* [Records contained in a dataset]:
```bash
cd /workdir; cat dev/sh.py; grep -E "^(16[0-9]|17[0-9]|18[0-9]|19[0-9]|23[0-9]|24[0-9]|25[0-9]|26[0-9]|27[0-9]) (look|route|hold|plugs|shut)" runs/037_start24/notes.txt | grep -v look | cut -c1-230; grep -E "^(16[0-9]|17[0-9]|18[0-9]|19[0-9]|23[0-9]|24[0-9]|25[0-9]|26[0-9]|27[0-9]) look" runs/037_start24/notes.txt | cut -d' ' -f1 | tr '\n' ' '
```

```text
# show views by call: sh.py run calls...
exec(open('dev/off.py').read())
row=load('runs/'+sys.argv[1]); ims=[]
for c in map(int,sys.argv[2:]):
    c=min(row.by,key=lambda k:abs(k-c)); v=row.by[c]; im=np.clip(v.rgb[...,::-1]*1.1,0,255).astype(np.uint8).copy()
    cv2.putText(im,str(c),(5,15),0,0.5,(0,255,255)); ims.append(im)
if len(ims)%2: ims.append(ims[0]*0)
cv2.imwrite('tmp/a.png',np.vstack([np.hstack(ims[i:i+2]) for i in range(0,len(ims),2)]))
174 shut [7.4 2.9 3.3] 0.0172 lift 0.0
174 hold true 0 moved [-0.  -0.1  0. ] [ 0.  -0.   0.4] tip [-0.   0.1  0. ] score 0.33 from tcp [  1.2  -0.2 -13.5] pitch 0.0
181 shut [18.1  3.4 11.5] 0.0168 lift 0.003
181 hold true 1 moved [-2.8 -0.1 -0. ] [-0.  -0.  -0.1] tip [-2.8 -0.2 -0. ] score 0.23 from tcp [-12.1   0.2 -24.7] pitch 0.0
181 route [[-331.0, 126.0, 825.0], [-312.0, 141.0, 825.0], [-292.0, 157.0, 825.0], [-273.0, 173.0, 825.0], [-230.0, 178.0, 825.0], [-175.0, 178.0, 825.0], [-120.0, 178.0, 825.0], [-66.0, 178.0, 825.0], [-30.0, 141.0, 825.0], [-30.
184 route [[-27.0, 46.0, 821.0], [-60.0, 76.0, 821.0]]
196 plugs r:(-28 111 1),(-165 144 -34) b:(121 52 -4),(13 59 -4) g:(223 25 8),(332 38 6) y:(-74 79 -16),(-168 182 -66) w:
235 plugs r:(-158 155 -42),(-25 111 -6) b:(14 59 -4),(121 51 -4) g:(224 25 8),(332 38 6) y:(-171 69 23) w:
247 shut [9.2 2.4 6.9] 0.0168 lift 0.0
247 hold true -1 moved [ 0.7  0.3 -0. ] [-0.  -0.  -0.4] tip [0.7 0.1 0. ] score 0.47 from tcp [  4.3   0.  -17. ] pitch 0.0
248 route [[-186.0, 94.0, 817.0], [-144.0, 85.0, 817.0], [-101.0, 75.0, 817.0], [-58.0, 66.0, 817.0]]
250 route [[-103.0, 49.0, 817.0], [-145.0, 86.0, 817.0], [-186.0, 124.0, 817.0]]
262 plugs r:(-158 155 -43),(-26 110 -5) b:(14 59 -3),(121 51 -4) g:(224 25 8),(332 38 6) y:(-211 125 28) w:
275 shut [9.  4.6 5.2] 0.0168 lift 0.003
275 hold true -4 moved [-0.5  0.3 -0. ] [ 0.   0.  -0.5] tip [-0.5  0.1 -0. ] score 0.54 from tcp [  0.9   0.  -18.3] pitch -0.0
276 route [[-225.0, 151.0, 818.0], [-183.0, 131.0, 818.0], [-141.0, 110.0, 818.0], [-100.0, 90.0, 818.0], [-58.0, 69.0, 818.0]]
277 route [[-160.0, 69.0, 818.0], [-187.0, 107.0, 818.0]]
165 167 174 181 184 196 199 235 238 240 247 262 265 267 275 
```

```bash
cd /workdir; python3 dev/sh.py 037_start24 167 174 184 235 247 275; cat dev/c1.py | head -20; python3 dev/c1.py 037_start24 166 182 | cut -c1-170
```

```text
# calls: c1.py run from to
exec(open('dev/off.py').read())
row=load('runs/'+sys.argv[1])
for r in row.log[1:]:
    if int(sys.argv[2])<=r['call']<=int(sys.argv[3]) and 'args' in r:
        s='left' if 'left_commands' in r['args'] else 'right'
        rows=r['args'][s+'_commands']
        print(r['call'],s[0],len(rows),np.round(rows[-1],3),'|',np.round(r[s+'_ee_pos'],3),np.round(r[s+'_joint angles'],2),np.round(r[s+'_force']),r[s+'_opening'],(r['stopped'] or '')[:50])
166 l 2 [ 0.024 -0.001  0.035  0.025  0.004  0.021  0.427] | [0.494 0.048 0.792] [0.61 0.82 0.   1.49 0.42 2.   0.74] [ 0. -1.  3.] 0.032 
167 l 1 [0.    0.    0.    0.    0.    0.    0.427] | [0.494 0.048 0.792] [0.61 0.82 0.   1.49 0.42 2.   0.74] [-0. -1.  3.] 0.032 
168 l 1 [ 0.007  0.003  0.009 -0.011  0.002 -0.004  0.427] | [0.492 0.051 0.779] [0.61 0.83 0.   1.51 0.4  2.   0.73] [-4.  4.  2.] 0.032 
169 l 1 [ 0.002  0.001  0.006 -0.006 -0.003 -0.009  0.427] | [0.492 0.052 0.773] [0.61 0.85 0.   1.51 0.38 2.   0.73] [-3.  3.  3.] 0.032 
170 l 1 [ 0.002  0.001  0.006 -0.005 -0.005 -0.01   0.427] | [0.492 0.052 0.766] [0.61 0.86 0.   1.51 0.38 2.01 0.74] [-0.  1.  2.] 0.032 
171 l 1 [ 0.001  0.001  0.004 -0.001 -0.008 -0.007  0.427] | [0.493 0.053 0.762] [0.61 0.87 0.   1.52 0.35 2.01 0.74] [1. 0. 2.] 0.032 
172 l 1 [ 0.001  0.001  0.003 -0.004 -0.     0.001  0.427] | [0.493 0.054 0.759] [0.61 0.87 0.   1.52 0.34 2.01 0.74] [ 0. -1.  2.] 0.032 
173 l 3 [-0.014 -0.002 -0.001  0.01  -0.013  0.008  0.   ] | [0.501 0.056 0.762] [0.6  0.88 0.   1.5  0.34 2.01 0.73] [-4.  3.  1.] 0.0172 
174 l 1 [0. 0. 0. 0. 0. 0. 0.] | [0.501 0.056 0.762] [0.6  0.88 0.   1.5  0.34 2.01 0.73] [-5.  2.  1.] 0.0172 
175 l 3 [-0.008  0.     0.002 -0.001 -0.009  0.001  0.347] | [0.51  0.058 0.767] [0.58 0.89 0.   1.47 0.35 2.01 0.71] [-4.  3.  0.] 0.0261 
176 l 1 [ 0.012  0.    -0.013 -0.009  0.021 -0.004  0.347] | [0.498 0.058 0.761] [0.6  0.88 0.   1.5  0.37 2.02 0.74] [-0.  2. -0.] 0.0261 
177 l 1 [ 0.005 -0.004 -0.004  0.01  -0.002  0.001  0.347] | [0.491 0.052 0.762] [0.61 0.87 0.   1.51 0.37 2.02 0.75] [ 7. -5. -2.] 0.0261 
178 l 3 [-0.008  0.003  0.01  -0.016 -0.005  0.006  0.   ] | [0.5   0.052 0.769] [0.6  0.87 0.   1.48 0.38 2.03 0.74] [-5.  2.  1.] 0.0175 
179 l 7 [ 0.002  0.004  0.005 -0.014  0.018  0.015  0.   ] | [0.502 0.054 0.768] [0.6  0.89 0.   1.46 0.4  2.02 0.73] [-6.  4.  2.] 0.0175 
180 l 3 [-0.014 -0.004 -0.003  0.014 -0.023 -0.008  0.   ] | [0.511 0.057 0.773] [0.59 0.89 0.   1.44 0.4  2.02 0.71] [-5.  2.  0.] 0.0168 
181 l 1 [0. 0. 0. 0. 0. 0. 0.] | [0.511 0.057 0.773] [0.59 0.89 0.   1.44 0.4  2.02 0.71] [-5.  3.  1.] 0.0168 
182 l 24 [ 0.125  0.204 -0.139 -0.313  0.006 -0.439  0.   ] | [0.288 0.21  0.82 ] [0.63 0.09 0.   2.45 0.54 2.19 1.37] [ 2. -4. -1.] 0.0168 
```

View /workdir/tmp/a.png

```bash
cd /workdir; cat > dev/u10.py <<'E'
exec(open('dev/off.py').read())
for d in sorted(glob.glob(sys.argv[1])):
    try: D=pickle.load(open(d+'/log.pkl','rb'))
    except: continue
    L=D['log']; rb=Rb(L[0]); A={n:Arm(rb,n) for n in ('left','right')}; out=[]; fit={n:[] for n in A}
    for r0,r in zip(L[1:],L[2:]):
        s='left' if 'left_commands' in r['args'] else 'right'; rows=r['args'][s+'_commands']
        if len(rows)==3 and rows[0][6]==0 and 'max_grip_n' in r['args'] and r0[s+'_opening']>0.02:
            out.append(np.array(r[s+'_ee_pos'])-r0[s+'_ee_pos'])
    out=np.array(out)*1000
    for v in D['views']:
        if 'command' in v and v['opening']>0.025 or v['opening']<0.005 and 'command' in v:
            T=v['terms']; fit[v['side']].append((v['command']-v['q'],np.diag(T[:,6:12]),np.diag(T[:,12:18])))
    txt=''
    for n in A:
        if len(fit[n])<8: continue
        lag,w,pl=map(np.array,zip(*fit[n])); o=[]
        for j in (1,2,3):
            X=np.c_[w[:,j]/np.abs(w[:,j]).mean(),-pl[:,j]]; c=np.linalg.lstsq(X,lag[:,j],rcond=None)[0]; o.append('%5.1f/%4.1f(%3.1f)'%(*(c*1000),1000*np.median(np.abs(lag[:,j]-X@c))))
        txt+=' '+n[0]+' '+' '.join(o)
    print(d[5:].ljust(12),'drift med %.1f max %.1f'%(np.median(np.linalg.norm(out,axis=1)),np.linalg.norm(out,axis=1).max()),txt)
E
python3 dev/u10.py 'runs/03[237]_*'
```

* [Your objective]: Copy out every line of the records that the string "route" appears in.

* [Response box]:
cd /workdir; cat dev/sh.py; grep -E "^(16[0-9]|17[0-9]|18[0-9]|19[0-9]|23[0-9]|24[0-9]|25[0-9]|26[0-9]|27[0-9]) (look|route|hold|plugs|shut)" runs/037_start24/notes.txt | grep -v look | cut -c1-230; grep -E "^(16[0-9]|17[0-9]|18[0-9]|19[0-9]|23[0-9]|24[0-9]|25[0-9]|26[0-9]|27[0-9]) look" runs/037_start24/notes.txt | cut -d' ' -f1 | tr '\n' ' '
181 route [[-331.0, 126.0, 825.0], [-312.0, 141.0, 825.0], [-292.0, 157.0, 825.0], [-273.0, 173.0, 825.0], [-230.0, 178.0, 825.0], [-175.0, 178.0, 825.0], [-120.0, 178.0, 825.0], [-66.0, 178.0, 825.0], [-30.0, 141.0, 825.0], [-30.
184 route [[-27.0, 46.0, 821.0], [-60.0, 76.0, 821.0]]
248 route [[-186.0, 94.0, 817.0], [-144.0, 85.0, 817.0], [-101.0, 75.0, 817.0], [-58.0, 66.0, 817.0]]
250 route [[-103.0, 49.0, 817.0], [-145.0, 86.0, 817.0], [-186.0, 124.0, 817.0]]
276 route [[-225.0, 151.0, 818.0], [-183.0, 131.0, 818.0], [-141.0, 110.0, 818.0], [-100.0, 90.0, 818.0], [-58.0, 69.0, 818.0]]
277 route [[-160.0, 69.0, 818.0], [-187.0, 107.0, 818.0]]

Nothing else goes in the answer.